I had read the books and booked time with experts. We took the classes and nested. We were physically ready for her but becoming a parent is more than just the physical readiness. I knew that I would learn how to change her diaper in seconds. in the most unusual places. I understood that I would get used to another person's bodily fluids. (Oh, the bodily fluids!). I knew that the white linen dresses and white oxford tops I favored would more than likely be stained with various baby fluids/food. I knew that our lives would change.

What I didn't know is that I would change so much as a person. I feel like I am a different person. I expected that my life would remain kind of the same with this little person joining my daily life. Instead, I feel like I grew up once we had Waverly. The things that I would get upset about or that I thought I valued just fell by the wayside.

I remember there was this moment after Waverly was born. It was a hot August day, early in the morning, when the dew is still cool on the grass. We were in the hospital and I was holding Wave. L was asleep on the partner bed and it was just she and I, awake staring at each other. The sun was just coming up as I held her. I closed my eyes. She was tucked inside the blankets on my chest and I inhaled her scent.

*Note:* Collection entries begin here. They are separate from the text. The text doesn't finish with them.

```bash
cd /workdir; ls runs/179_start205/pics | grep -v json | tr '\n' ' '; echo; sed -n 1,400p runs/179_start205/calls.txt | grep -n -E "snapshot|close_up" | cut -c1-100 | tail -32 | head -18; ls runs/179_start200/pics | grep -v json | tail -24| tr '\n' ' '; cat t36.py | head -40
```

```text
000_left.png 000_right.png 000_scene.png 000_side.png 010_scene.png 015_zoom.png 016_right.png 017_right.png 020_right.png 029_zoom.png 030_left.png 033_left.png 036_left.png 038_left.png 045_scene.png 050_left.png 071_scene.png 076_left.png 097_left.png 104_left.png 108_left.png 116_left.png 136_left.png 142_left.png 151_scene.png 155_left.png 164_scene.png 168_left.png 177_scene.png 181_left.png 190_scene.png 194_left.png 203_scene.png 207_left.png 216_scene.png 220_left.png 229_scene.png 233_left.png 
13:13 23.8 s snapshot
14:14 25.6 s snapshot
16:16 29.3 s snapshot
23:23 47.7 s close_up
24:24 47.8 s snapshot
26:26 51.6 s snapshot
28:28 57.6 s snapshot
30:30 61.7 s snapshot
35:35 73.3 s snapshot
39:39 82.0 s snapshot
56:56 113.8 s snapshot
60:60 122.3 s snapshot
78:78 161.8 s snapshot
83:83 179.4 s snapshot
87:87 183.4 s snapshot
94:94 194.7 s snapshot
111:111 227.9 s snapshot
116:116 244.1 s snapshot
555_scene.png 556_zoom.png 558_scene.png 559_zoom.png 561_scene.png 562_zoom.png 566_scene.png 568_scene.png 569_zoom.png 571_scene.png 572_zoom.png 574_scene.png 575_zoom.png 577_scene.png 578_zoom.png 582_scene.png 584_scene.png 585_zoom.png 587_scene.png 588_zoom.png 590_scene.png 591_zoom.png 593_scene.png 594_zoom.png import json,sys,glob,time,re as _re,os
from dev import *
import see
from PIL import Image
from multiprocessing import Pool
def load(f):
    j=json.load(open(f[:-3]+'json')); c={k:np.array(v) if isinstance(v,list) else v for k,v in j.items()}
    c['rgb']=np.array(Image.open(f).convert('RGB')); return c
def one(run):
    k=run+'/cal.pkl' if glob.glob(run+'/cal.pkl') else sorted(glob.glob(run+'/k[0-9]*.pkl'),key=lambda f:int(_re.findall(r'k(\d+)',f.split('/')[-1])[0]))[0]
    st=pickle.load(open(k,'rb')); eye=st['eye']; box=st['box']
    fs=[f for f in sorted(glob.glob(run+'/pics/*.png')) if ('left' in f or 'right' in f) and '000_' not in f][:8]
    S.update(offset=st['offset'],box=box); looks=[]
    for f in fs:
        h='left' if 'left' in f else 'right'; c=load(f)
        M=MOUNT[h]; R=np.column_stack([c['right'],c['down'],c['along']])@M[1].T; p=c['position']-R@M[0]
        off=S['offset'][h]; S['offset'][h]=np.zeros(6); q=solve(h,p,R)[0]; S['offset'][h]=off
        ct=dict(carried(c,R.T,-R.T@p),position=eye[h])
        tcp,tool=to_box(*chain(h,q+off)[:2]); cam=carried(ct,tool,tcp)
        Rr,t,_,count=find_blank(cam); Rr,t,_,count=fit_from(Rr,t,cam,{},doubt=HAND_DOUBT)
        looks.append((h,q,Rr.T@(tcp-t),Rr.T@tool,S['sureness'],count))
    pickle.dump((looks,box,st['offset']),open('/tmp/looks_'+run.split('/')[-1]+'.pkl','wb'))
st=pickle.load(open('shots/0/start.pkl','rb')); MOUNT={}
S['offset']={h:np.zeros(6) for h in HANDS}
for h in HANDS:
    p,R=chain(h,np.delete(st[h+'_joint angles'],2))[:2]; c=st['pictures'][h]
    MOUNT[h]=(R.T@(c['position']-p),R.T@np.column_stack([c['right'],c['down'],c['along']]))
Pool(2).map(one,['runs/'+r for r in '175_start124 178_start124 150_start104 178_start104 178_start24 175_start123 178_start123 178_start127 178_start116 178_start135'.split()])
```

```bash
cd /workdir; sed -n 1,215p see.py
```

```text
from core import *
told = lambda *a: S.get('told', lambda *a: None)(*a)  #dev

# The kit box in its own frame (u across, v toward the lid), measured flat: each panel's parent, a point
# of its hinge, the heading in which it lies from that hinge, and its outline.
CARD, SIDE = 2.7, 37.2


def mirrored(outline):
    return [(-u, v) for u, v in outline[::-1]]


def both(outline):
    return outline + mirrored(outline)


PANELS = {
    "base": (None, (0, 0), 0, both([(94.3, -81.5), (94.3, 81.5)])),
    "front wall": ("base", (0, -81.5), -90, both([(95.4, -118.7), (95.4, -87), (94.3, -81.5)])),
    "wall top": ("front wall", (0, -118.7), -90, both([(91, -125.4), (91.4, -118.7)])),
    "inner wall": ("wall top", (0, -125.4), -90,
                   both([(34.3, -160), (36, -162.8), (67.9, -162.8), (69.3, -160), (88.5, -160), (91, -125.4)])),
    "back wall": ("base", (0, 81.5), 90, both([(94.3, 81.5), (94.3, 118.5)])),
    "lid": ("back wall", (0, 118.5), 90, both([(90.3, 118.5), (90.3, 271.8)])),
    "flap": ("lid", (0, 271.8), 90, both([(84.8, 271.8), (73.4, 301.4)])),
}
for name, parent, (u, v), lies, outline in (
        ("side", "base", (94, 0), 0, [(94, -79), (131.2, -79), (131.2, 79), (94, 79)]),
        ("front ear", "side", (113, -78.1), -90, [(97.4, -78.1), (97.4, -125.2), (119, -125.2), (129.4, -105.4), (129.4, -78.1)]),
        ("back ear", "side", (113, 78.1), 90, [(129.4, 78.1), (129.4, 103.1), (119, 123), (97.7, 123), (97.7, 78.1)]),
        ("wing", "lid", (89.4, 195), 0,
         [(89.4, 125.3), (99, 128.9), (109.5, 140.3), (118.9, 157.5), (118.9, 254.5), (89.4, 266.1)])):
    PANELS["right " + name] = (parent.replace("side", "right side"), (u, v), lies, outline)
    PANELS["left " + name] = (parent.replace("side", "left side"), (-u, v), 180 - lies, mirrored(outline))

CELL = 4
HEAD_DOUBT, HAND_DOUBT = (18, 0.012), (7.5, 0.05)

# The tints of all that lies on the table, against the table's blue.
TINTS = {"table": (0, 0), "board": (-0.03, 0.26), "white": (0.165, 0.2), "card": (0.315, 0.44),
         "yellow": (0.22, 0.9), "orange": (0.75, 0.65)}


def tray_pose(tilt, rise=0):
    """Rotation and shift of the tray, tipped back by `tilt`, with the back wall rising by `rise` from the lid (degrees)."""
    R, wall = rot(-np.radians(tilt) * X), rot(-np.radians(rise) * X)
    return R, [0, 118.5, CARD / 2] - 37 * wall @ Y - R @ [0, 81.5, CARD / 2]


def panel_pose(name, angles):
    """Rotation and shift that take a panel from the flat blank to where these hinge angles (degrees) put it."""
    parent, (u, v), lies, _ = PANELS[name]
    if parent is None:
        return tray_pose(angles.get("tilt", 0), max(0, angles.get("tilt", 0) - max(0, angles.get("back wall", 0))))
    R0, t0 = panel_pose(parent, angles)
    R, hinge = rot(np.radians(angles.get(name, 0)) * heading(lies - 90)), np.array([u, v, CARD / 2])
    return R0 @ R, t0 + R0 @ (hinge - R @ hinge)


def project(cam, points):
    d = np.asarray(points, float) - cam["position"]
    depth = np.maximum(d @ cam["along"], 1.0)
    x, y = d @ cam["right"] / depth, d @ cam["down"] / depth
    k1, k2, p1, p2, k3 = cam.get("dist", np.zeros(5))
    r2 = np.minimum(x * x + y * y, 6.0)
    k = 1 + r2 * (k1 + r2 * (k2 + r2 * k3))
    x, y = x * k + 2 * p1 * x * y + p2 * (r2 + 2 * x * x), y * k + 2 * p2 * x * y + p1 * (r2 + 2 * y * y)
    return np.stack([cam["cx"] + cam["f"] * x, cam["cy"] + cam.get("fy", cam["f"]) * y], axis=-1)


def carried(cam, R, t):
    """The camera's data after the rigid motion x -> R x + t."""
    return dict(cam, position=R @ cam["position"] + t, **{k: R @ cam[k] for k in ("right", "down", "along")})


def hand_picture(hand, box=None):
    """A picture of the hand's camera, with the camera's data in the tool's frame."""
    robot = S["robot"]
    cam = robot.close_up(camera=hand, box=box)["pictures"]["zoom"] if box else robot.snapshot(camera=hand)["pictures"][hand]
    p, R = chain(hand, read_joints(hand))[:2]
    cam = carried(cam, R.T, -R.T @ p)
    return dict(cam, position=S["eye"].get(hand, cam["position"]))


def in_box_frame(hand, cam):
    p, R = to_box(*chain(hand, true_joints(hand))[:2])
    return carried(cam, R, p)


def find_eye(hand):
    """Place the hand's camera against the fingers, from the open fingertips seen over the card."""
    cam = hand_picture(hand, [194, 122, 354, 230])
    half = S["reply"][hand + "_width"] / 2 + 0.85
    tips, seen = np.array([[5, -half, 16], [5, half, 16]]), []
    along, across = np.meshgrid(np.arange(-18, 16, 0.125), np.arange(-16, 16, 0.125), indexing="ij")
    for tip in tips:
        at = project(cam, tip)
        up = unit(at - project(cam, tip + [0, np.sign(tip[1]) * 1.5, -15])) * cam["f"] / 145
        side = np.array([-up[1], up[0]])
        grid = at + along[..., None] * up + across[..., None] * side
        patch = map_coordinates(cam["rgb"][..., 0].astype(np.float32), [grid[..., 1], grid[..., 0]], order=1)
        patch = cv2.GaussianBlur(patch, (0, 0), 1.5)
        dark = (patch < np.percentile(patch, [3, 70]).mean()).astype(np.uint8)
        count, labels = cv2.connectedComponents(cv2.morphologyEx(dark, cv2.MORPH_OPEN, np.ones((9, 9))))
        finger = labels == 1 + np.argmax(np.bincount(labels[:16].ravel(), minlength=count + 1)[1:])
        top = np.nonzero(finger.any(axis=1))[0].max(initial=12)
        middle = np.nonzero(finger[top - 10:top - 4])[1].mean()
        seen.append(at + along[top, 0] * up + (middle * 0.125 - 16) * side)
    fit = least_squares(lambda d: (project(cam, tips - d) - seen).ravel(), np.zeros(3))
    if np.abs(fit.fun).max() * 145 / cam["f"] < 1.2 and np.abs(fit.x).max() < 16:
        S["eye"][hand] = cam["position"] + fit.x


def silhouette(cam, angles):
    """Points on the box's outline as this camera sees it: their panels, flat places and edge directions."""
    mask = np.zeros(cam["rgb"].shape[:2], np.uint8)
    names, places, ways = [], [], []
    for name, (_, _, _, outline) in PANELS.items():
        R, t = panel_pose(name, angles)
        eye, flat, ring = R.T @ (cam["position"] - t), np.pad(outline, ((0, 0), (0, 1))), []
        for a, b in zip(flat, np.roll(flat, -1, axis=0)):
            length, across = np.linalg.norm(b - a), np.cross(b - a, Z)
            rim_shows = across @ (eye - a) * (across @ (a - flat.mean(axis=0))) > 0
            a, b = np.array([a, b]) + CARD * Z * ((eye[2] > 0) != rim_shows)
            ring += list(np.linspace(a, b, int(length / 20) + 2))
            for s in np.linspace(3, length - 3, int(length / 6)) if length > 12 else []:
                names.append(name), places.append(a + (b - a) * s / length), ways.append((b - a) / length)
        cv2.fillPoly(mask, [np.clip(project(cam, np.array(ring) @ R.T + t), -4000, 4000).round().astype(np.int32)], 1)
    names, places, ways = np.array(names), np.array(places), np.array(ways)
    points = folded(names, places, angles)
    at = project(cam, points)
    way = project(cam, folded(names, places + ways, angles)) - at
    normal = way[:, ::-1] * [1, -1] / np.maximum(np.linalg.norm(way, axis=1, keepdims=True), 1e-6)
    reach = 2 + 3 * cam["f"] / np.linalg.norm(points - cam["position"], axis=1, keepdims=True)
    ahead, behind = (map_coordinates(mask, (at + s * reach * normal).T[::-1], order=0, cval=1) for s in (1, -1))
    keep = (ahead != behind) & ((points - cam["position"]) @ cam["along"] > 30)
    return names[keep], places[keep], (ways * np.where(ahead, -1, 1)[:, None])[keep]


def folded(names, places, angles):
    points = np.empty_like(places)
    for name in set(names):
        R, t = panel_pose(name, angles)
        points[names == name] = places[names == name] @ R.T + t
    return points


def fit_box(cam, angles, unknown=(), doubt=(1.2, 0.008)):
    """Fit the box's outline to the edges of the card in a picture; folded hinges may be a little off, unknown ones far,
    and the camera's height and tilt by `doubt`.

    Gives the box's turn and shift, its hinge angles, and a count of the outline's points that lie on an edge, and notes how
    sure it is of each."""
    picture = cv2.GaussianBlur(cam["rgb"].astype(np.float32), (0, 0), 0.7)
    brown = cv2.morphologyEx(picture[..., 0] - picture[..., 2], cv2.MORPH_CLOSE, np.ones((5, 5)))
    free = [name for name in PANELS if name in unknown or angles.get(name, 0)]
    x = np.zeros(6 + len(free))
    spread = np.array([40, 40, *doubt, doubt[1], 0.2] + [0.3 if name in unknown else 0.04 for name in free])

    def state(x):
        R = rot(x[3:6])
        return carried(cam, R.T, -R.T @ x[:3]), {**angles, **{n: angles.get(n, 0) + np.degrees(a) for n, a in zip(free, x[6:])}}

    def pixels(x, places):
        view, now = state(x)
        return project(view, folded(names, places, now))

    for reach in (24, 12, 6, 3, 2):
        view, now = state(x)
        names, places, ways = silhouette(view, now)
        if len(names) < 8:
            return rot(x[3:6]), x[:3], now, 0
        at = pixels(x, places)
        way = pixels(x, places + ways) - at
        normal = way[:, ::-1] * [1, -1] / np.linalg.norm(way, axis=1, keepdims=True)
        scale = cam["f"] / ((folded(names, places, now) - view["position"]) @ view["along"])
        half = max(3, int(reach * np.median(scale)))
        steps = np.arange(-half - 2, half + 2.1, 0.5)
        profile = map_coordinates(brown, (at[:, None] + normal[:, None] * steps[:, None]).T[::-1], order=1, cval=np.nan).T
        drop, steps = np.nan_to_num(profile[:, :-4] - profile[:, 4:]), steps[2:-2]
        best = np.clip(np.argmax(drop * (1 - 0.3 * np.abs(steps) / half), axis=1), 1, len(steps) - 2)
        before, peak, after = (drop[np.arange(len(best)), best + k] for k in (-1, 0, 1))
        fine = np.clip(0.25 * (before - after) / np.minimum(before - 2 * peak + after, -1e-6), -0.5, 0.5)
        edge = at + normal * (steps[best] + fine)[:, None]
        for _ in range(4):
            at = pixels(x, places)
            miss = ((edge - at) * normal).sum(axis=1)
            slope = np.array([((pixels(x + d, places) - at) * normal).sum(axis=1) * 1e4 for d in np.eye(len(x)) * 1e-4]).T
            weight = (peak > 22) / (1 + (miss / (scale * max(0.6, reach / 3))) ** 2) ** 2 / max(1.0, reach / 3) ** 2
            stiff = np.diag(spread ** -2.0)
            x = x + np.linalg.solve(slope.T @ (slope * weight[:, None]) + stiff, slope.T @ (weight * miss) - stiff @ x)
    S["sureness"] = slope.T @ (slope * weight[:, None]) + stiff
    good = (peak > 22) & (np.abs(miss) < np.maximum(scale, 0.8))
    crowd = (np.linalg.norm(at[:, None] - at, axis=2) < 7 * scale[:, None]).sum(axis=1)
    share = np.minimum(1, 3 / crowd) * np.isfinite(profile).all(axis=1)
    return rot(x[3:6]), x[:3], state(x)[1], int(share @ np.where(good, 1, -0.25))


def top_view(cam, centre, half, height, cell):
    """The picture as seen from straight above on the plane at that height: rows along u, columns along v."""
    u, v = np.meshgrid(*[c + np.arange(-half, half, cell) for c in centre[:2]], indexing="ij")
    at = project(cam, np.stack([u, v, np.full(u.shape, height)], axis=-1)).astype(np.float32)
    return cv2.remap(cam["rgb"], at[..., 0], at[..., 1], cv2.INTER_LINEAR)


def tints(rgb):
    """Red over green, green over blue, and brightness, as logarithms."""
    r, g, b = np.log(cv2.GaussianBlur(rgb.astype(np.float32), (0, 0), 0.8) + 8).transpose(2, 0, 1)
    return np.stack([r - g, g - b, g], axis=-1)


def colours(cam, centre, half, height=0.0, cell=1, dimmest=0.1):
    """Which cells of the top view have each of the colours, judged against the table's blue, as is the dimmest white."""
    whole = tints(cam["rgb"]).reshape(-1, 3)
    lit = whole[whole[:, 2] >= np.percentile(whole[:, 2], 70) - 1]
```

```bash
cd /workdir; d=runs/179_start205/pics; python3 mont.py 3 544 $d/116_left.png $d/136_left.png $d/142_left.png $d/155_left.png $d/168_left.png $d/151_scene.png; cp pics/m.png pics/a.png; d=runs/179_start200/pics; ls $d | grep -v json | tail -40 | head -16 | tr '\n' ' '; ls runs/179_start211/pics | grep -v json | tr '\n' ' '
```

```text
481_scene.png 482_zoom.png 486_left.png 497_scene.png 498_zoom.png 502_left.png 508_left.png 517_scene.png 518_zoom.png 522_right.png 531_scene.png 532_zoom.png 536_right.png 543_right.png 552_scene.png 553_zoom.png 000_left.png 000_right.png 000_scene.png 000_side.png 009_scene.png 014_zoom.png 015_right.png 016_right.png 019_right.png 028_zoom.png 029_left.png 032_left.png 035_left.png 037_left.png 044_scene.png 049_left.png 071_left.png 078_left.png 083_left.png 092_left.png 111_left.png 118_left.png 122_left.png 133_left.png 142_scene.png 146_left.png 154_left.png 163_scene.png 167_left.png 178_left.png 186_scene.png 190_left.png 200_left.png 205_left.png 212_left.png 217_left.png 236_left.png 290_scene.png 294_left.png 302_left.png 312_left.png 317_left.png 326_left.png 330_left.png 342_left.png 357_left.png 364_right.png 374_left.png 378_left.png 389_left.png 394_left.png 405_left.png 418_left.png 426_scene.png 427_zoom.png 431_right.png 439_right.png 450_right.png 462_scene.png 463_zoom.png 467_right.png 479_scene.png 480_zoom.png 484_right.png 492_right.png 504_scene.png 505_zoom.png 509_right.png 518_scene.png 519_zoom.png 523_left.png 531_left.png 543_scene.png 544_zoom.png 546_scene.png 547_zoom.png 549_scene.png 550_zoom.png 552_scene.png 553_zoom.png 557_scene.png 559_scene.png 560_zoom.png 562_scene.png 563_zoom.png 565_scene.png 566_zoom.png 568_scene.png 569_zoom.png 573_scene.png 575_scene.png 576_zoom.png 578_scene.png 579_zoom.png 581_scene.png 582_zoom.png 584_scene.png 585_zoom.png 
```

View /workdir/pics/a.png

It was that moment when something changed in me. I was her mother. That was what mattered the most.  I suddenly had clarity into what was important in my life.  It was clear to me that my goal in life was to be a better person so that I could raise a child who was resilient, confident, kind, smart, brave, independent and compassionate. I wanted to be the kind of person she could look up to.  It's such a hard thing to describe. It's like for my entire life I saw the world in a fuzzy way but I didn't know that this wasn't the way it was supposed to me. Then someone handed me glasses and everything shifted into perfect clarity.

Every morning that I wake up now, I think "How can I make this child's life better? What can I do to ensure that she feels loved and secure? What can I do to make her environment better?" Once you are a parent, you discover this strength that you didn't know that you had. I do believe I could lift a car off of her if I had to.

I am surprised by this. After all that happened in my life around 2009 (the collapse of what I thought was the perfect life), what I realize is that life isn't just about making yourself happy. It's about making the world around you a better place. It's about making the lives of the people in your world better just because you are in it. I think about this and how my decisions today will reflect in Waverly's life and in L's and in the people who are in our world, the people who helped us become the family we are today. The ripples of goodness, of light, of happiness just keep going in perpetuity.

I hope that one day Waverly looks back on her life and remembers all the moments when she felt safe and happy, when I ignored the dusting and the blogging to just sit with her in the sunshine and admire a ladybug on her pudgy little fingertip. In that moment, I will look at her and I will be ever grateful that I got the great privilege in this life of being her mother.